If you're seeking a solution for managing your finances, you may be
interested in taking advantage of a reverse mortgage (may being the operative word here). A reverse mortgage is in many
ways exactly what it sounds like: a mortgage that works in reverse. More
specifically, individuals with a reverse mortgage don't make monthly payments
on their home as they would with a traditional mortgage; rather, individuals receive
money by converting their home equity into cash. A pretty good deal, wouldn't
you say?
Of course, not every homeowner can be eligible for a reverse
mortgage. You must be at least 62 years of age, your home must be your
primary residence, your mortgage must be paid in full, and your home must have accumulated
wealth since your original purchase. In other words, if your home has
depreciated in value over the course of your ownership, you likely won't be
eligible for a reverse mortgage. However, if over the years you've added an in-ground
pool, built a barn, remodeled your kitchen, or added a sun room, your home has
likely increased in value, and it's this equity that can be used to your
advantage. Reverse mortgages are intended to afford individuals with minimal
income the opportunity to cover basic costs of living and pay for medical
expenses. Recipients of a reverse mortgage do not have to repay their loan
unless their home is sold or abandoned; in most cases, this means that recipients
live out the rest of their lives without repayment.
As 321 financial expert
Jeremy Marcus points out, there are different types of reverse mortgages.
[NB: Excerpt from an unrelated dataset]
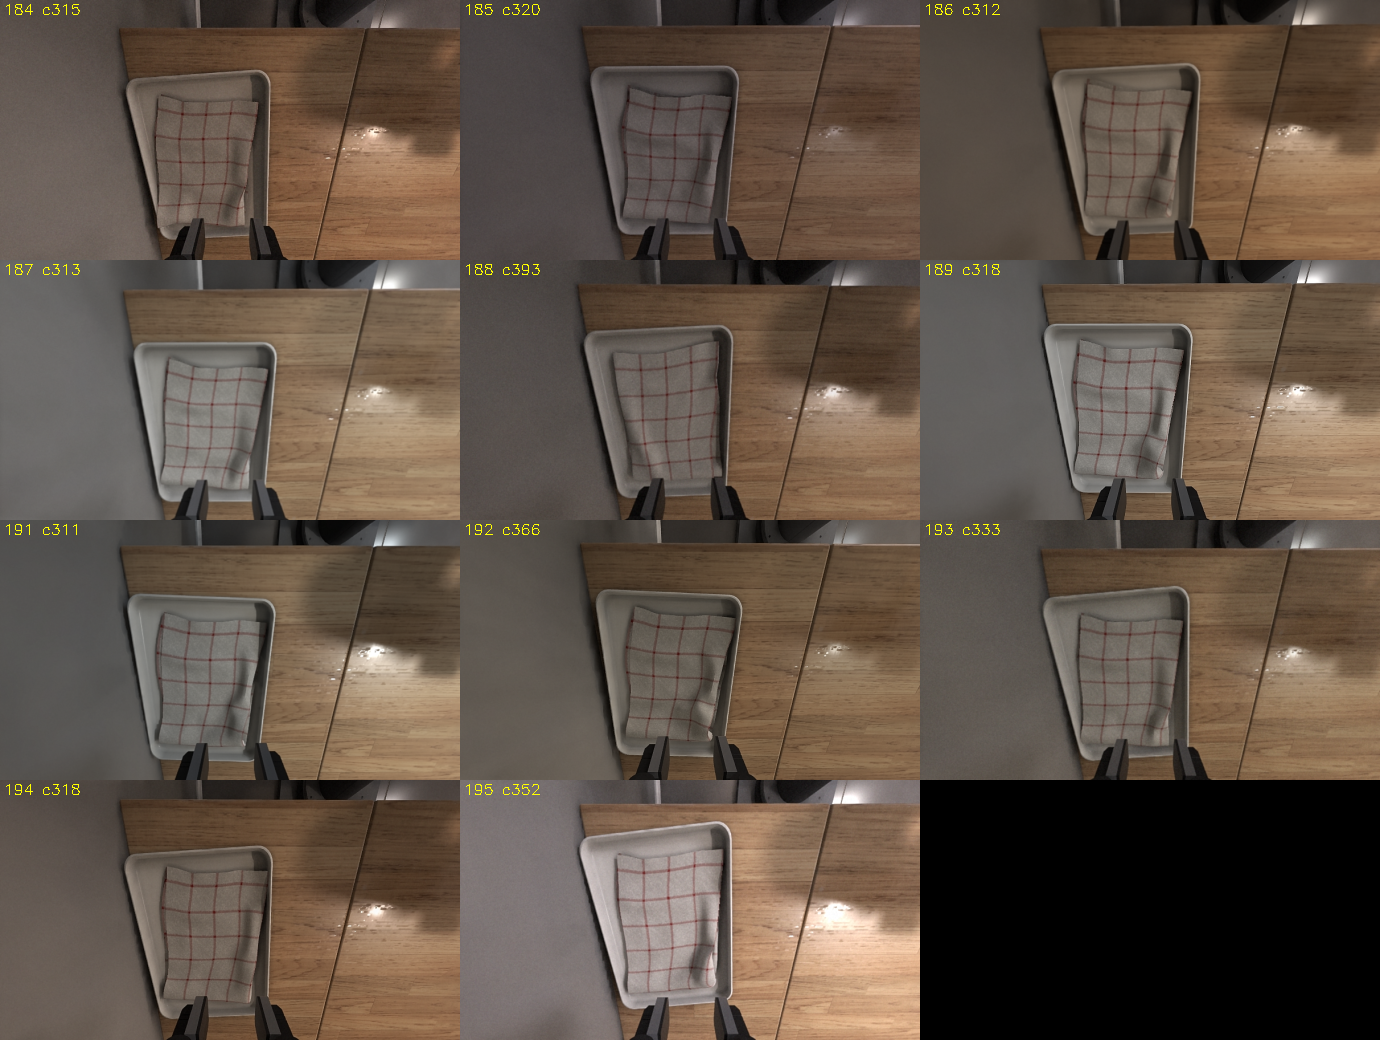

Those eligible can apply for Single-Purpose Reverse Mortgages, which are
available through state, local and nonprofit organizations and are usually the
most inexpensive types of mortgages. Homeowners can also apply for a Home
Equity Conversion Mortgage, which is backed by the U.S. Department of Housing
and Urban Development and which doesn't have any income requirements for
eligibility. These types of reverse mortgages are also more widely-available,
but typically have higher upfront costs. Additionally, money from these
mortgage payments can be used for any purpose. There are also Proprietary
Reverse Mortgages, which are available through private lenders and which can
guarantee 100% equity on your home, unlike Home Equity Conversion Mortgages.
Eligible homeowners will need to decide for themselves which type
of reverse mortgage makes the most sense for their needs. Many experts recommend
that homeowners only take out reverse mortgages if they still intend on staying
in their home for a significant amount of time, and reverse mortgages are never
recommended for those who wish to will their homes to family members upon their
death. Reverse mortgages aren't for everybody, but they can be incredible
opportunities for financial security for those that are eligible.